R.L. Scrooge was a rich and powerful man. He owned vast tracks of land in North Texas, including choice parcels Downtown and in the suburbs. He lived in a $1 million home in the Chase Oaks subdivision of Plano with his young blonde wife and two young blonde daughters behind a security gate, a security wall, a security system and a security guard.

R.L. commuted to his office on the 40th floor of the NationsBank building in his private helicopter, and he launched at the Dallas Club regularly. In fact, when he had one too many scotches at lunch, he liked to remind everyone that he had built the first 10,000 strip shopping centers in Arlington.

One Christmas Eve afternoon, R.L. was sitting in his office, admiring his view of the city and thinking about his Christmas trip to Aspen, when Bob Crachit knocked on his door. Bob was one of R.L.’s bean counters, a quiet fellow who lived in a house with four mortgages in East Dallas. Bob’s house had four mortgages because his neighborhood was red-lined, and he couldn’t find anyone who would lend him the full value of the house.

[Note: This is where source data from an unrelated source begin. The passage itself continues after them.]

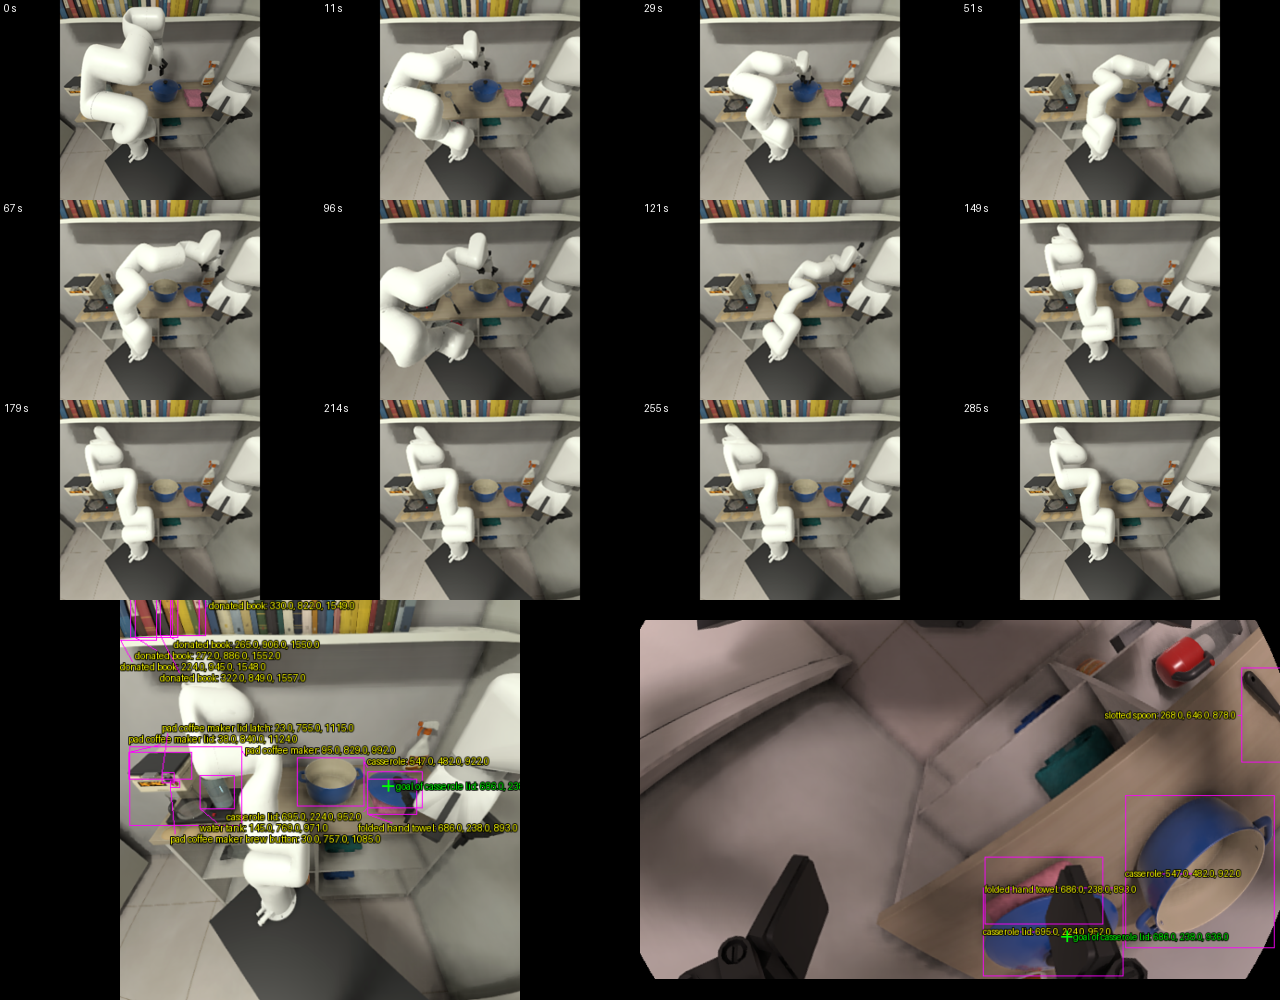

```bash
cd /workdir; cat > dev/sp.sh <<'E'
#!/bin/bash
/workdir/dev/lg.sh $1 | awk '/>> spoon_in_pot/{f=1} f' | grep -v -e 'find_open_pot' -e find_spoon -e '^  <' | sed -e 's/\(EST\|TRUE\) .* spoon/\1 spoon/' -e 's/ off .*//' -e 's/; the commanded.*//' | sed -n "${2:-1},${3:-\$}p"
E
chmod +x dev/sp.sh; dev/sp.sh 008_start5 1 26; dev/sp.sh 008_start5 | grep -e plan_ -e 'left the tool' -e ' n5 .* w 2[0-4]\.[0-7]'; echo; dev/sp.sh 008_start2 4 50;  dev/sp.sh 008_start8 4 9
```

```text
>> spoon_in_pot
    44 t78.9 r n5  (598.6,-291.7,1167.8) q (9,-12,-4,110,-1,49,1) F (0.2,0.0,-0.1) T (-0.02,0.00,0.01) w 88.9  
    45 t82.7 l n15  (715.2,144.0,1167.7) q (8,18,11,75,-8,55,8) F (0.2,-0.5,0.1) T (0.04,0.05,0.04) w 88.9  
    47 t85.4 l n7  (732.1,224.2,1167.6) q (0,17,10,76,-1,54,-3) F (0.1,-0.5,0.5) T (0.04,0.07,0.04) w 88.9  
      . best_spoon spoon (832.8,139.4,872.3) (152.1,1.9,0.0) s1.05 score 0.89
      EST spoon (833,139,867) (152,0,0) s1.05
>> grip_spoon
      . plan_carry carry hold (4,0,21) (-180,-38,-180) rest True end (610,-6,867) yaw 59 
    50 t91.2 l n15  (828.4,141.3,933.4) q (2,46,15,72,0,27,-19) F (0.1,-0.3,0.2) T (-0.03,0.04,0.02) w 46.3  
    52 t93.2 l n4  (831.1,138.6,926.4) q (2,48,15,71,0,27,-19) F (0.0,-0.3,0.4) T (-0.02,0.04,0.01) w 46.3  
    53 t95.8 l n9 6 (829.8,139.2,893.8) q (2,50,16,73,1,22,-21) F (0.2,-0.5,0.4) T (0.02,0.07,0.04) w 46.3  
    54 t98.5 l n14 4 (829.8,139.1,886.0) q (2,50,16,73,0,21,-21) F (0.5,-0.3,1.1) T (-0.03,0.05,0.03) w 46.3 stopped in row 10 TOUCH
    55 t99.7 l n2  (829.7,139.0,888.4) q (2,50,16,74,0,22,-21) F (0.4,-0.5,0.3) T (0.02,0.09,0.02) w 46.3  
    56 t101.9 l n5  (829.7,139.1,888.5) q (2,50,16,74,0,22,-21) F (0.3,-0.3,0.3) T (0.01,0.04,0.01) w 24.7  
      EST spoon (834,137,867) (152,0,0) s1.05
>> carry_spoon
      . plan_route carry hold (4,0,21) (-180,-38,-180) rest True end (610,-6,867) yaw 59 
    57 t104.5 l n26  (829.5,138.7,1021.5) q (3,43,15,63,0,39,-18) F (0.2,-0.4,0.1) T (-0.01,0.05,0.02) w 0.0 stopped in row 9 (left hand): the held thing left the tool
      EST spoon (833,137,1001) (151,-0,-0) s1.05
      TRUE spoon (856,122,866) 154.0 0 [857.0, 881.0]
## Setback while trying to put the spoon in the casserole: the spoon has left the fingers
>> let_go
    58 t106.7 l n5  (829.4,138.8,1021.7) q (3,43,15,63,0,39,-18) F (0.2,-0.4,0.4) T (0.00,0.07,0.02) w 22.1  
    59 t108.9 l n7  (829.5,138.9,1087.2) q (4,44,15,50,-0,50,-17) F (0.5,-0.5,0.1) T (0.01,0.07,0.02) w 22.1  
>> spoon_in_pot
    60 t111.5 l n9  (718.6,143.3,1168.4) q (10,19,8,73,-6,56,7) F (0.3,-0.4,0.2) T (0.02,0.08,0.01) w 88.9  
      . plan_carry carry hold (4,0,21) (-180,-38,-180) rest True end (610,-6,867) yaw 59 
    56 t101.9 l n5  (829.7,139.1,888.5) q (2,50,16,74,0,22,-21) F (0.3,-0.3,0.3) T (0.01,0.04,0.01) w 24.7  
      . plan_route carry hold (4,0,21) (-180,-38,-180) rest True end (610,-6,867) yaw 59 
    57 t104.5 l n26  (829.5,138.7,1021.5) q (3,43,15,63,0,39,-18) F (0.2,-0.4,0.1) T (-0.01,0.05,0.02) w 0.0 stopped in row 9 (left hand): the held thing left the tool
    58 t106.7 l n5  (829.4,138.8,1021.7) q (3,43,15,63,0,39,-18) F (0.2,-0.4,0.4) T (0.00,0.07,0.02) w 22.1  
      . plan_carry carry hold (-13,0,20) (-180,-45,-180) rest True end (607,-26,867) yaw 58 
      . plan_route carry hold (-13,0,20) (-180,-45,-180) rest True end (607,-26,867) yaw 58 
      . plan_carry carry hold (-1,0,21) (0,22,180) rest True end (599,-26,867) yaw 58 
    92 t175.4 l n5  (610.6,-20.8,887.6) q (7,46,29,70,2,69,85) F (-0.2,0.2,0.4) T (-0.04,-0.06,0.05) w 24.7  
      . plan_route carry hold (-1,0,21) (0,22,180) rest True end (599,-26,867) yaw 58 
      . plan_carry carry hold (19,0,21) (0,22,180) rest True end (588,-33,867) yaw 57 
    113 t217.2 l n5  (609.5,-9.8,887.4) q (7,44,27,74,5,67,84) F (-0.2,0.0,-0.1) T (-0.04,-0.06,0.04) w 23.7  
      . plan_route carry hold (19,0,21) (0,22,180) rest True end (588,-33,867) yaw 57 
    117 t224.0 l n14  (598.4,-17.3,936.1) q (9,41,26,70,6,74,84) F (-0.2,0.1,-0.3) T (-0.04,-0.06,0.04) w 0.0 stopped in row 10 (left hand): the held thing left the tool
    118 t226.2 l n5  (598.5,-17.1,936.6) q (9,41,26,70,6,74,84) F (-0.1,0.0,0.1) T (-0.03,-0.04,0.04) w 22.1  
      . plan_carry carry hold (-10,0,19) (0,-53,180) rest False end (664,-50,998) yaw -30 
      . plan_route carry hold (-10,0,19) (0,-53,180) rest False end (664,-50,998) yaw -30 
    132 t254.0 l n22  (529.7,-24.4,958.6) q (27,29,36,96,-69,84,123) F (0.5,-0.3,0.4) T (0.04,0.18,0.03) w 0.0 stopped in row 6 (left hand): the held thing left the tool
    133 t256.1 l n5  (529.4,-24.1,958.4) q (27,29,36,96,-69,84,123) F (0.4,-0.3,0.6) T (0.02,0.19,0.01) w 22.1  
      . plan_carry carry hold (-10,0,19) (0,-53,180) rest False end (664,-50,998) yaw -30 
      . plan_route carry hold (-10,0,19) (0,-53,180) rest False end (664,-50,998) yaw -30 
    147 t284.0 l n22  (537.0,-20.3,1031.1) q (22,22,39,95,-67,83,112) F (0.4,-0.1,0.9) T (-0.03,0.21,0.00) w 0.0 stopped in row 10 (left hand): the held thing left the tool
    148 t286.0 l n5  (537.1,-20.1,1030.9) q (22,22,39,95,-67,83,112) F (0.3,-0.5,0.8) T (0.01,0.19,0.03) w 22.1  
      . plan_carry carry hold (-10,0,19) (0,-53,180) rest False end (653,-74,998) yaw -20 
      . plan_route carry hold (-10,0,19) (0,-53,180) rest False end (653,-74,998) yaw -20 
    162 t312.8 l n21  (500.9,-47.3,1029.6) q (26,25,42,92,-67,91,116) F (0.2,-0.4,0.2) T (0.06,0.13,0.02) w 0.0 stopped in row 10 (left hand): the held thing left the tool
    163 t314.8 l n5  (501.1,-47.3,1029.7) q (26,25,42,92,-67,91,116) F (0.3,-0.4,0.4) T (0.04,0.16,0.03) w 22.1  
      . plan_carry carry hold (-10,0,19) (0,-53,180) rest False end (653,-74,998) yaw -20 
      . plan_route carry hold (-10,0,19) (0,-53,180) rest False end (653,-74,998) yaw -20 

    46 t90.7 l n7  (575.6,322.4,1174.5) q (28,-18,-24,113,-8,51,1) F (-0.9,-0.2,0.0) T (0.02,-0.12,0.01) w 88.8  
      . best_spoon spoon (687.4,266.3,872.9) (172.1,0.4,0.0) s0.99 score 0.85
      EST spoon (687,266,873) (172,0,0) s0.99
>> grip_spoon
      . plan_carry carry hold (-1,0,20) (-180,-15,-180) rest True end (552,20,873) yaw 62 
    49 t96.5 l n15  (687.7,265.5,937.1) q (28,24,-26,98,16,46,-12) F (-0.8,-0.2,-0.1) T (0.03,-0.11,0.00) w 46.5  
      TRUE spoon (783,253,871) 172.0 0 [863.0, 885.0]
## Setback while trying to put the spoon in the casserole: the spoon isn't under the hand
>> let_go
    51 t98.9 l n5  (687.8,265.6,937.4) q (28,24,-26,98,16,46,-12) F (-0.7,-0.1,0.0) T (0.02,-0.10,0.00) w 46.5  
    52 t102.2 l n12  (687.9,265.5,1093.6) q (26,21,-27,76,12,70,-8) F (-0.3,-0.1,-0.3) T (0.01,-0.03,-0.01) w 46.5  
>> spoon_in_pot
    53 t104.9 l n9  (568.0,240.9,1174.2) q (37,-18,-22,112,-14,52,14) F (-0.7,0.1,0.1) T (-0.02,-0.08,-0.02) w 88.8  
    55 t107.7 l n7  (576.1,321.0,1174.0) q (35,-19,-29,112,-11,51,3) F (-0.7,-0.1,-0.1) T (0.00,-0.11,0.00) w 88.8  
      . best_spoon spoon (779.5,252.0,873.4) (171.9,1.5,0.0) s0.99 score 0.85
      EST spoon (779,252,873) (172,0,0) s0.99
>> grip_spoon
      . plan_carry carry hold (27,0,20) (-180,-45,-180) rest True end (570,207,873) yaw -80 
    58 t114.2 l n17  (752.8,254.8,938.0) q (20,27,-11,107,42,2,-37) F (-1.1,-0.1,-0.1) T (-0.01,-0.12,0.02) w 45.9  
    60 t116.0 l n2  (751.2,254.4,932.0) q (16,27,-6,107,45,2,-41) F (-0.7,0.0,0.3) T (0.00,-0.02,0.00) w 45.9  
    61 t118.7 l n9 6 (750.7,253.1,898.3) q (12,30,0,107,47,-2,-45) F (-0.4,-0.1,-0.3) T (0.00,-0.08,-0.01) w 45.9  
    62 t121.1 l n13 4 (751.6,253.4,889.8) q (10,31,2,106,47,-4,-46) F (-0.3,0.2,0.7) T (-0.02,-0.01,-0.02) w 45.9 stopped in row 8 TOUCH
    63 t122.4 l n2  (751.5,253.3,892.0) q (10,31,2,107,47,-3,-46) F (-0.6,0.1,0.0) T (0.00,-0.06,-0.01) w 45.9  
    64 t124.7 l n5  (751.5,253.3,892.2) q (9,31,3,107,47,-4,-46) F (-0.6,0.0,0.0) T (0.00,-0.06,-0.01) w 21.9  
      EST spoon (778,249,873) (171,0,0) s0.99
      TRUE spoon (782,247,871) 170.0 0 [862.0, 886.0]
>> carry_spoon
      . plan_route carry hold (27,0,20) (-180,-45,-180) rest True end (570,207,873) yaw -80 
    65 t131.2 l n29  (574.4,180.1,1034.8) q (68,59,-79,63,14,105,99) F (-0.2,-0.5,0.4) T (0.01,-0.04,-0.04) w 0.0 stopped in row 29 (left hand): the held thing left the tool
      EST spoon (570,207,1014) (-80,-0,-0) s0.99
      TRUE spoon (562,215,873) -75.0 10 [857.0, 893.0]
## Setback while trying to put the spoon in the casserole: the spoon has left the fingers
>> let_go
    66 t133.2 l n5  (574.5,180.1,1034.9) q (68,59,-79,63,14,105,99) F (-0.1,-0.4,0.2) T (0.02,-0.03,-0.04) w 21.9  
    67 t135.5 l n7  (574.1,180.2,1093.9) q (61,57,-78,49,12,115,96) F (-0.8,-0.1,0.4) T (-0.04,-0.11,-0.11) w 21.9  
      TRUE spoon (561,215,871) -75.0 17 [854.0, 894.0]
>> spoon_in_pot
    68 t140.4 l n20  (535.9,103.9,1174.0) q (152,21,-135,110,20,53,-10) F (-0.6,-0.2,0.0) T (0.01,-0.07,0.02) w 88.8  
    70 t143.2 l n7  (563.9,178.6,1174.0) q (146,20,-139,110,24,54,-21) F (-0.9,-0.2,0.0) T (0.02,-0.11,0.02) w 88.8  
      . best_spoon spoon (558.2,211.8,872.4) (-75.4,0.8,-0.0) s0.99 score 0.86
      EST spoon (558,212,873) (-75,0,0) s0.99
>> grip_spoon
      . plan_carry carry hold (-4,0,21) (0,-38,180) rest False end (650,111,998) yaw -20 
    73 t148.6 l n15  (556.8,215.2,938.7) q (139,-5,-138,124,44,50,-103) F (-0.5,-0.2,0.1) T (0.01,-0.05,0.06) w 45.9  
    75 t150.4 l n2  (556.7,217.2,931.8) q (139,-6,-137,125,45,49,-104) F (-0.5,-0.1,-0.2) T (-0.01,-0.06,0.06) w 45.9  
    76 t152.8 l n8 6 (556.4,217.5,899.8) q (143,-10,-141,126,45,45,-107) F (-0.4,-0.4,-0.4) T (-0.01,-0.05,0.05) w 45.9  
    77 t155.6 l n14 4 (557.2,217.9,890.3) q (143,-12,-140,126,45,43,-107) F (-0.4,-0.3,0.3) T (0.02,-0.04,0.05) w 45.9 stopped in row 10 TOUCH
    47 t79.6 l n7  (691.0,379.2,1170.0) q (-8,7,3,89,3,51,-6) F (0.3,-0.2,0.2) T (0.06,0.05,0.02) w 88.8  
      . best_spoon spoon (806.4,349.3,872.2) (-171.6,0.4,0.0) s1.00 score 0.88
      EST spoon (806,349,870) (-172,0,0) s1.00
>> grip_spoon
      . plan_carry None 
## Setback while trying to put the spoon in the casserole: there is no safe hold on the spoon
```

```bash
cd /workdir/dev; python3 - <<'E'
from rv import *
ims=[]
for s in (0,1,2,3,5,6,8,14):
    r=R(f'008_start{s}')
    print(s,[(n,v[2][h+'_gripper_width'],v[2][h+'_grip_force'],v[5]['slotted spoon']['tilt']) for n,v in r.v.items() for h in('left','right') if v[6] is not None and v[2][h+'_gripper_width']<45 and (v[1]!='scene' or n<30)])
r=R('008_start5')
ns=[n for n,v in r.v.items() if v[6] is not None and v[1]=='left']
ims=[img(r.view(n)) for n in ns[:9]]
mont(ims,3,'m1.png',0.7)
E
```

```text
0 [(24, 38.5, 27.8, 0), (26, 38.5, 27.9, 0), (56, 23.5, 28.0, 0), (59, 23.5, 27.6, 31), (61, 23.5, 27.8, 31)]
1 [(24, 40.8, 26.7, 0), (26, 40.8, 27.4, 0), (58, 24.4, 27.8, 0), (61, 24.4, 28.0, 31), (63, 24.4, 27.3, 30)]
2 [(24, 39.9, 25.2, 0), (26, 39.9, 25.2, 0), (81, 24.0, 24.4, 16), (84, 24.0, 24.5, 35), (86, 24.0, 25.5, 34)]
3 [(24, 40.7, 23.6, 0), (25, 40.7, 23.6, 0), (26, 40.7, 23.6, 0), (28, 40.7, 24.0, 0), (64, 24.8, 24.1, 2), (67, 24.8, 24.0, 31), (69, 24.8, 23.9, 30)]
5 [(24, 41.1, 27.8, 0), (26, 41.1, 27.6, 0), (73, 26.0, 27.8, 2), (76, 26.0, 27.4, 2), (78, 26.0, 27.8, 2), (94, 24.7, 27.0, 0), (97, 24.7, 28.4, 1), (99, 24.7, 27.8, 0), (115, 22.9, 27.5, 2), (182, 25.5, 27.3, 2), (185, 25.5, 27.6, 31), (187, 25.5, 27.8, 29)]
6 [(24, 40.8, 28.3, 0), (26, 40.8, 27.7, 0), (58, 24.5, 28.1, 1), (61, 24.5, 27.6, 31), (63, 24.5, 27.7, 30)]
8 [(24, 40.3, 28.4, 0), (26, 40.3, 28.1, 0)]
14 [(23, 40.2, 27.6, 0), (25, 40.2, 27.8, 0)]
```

R.L. could have straightened the problem out with a phone call, but he didn’t like to do things like that.

“Bidness is bidness,” he was fond of saying.

“R.L.,” said Bob, “there’s something wrong with some of these numbers.”

“Boy, what could possibly be wrong?” asked R.L., who often sounded like Foghorn Leghorn when he was in a good mood. “Aren’t we buying, selling or developing every strip shopping center in the city?”

“That’s part of the problem,” said Bob. “All of these properties are listed on the books as being worth millions and millions, but they are barely worth thousands and thousands. We can’t keep inflating the values like that. It will all come tumbling down.”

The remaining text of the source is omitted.